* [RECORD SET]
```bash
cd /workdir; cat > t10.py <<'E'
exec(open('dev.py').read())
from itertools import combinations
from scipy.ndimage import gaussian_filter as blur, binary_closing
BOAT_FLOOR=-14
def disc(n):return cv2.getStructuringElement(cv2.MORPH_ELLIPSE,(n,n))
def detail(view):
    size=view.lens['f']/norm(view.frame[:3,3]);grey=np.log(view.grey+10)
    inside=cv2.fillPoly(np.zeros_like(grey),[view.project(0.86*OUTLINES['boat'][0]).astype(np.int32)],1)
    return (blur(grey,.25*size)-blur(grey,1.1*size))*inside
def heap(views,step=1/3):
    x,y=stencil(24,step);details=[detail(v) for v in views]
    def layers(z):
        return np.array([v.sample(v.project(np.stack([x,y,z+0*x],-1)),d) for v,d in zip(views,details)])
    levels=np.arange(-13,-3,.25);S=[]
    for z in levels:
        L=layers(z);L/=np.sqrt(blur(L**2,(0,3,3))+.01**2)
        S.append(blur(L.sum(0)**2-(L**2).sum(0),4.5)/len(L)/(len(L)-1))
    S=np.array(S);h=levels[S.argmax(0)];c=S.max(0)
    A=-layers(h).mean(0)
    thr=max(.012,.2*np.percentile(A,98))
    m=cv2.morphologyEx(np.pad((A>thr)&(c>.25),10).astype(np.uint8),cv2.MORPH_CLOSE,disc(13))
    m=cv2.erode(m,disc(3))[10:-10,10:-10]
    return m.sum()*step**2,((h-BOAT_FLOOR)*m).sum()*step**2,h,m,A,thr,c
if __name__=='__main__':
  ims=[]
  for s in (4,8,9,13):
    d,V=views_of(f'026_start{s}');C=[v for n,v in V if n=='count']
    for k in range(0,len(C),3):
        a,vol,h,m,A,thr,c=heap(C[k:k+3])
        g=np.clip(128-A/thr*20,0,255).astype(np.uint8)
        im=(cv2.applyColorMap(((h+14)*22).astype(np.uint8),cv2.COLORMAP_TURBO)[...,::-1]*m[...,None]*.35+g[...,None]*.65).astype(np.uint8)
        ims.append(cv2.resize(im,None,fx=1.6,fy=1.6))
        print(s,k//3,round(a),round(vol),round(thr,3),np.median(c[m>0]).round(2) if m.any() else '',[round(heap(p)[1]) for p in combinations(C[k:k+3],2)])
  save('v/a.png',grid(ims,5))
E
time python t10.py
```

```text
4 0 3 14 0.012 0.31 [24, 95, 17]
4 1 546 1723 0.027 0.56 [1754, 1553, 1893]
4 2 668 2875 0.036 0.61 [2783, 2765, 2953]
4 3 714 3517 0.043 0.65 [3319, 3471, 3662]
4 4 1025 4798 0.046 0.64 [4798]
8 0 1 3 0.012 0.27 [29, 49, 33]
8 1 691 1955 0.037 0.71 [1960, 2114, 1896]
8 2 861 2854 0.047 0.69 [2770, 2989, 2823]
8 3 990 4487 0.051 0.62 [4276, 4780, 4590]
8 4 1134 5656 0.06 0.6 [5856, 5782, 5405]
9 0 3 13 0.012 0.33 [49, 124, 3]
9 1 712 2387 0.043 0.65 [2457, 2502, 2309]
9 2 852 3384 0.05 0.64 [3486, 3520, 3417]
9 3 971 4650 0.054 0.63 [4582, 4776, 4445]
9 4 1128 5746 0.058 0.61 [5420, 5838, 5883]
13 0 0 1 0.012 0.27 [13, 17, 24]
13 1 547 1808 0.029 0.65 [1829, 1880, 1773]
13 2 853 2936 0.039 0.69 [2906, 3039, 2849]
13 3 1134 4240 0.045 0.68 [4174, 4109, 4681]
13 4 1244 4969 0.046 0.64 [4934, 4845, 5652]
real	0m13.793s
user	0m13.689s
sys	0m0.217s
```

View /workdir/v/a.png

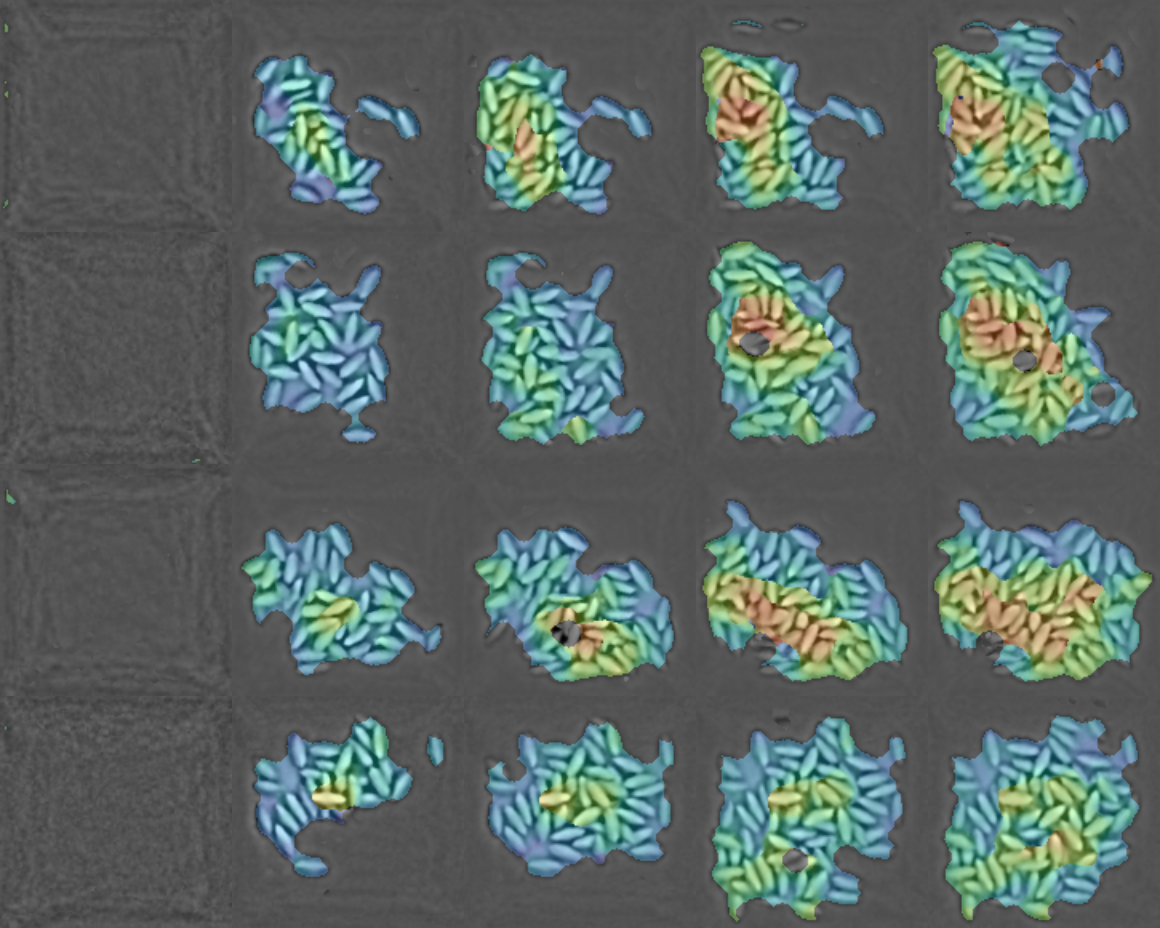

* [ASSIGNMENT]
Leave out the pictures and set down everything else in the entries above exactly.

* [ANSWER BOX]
```bash
cd /workdir; cat > t10.py <<'E'
exec(open('dev.py').read())
from itertools import combinations
from scipy.ndimage import gaussian_filter as blur, binary_closing
BOAT_FLOOR=-14
def disc(n):return cv2.getStructuringElement(cv2.MORPH_ELLIPSE,(n,n))
def detail(view):
    size=view.lens['f']/norm(view.frame[:3,3]);grey=np.log(view.grey+10)
    inside=cv2.fillPoly(np.zeros_like(grey),[view.project(0.86*OUTLINES['boat'][0]).astype(np.int32)],1)
    return (blur(grey,.25*size)-blur(grey,1.1*size))*inside
def heap(views,step=1/3):
    x,y=stencil(24,step);details=[detail(v) for v in views]
    def layers(z):
        return np.array([v.sample(v.project(np.stack([x,y,z+0*x],-1)),d) for v,d in zip(views,details)])
    levels=np.arange(-13,-3,.25);S=[]
    for z in levels:
        L=layers(z);L/=np.sqrt(blur(L**2,(0,3,3))+.01**2)
        S.append(blur(L.sum(0)**2-(L**2).sum(0),4.5)/len(L)/(len(L)-1))
    S=np.array(S);h=levels[S.argmax(0)];c=S.max(0)
    A=-layers(h).mean(0)
    thr=max(.012,.2*np.percentile(A,98))
    m=cv2.morphologyEx(np.pad((A>thr)&(c>.25),10).astype(np.uint8),cv2.MORPH_CLOSE,disc(13))
    m=cv2.erode(m,disc(3))[10:-10,10:-10]
    return m.sum()*step**2,((h-BOAT_FLOOR)*m).sum()*step**2,h,m,A,thr,c
if __name__=='__main__':
  ims=[]
  for s in (4,8,9,13):
    d,V=views_of(f'026_start{s}');C=[v for n,v in V if n=='count']
    for k in range(0,len(C),3):
        a,vol,h,m,A,thr,c=heap(C[k:k+3])
        g=np.clip(128-A/thr*20,0,255).astype(np.uint8)
        im=(cv2.applyColorMap(((h+14)*22).astype(np.uint8),cv2.COLORMAP_TURBO)[...,::-1]*m[...,None]*.35+g[...,None]*.65).astype(np.uint8)
        ims.append(cv2.resize(im,None,fx=1.6,fy=1.6))
        print(s,k//3,round(a),round(vol),round(thr,3),np.median(c[m>0]).round(2) if m.any() else '',[round(heap(p)[1]) for p in combinations(C[k:k+3],2)])
  save('v/a.png',grid(ims,5))
E
time python t10.py
```

```text
4 0 3 14 0.012 0.31 [24, 95, 17]
4 1 546 1723 0.027 0.56 [1754, 1553, 1893]
4 2 668 2875 0.036 0.61 [2783, 2765, 2953]
4 3 714 3517 0.043 0.65 [3319, 3471, 3662]
4 4 1025 4798 0.046 0.64 [4798]
8 0 1 3 0.012 0.27 [29, 49, 33]
8 1 691 1955 0.037 0.71 [1960, 2114, 1896]
8 2 861 2854 0.047 0.69 [2770, 2989, 2823]
8 3 990 4487 0.051 0.62 [4276, 4780, 4590]
8 4 1134 5656 0.06 0.6 [5856, 5782, 5405]
9 0 3 13 0.012 0.33 [49, 124, 3]
9 1 712 2387 0.043 0.65 [2457, 2502, 2309]
9 2 852 3384 0.05 0.64 [3486, 3520, 3417]
9 3 971 4650 0.054 0.63 [4582, 4776, 4445]
9 4 1128 5746 0.058 0.61 [5420, 5838, 5883]
13 0 0 1 0.012 0.27 [13, 17, 24]
13 1 547 1808 0.029 0.65 [1829, 1880, 1773]
13 2 853 2936 0.039 0.69 [2906, 3039, 2849]
13 3 1134 4240 0.045 0.68 [4174, 4109, 4681]
13 4 1244 4969 0.046 0.64 [4934, 4845, 5652]
real	0m13.793s
user	0m13.689s
sys	0m0.217s
```

View /workdir/v/a.png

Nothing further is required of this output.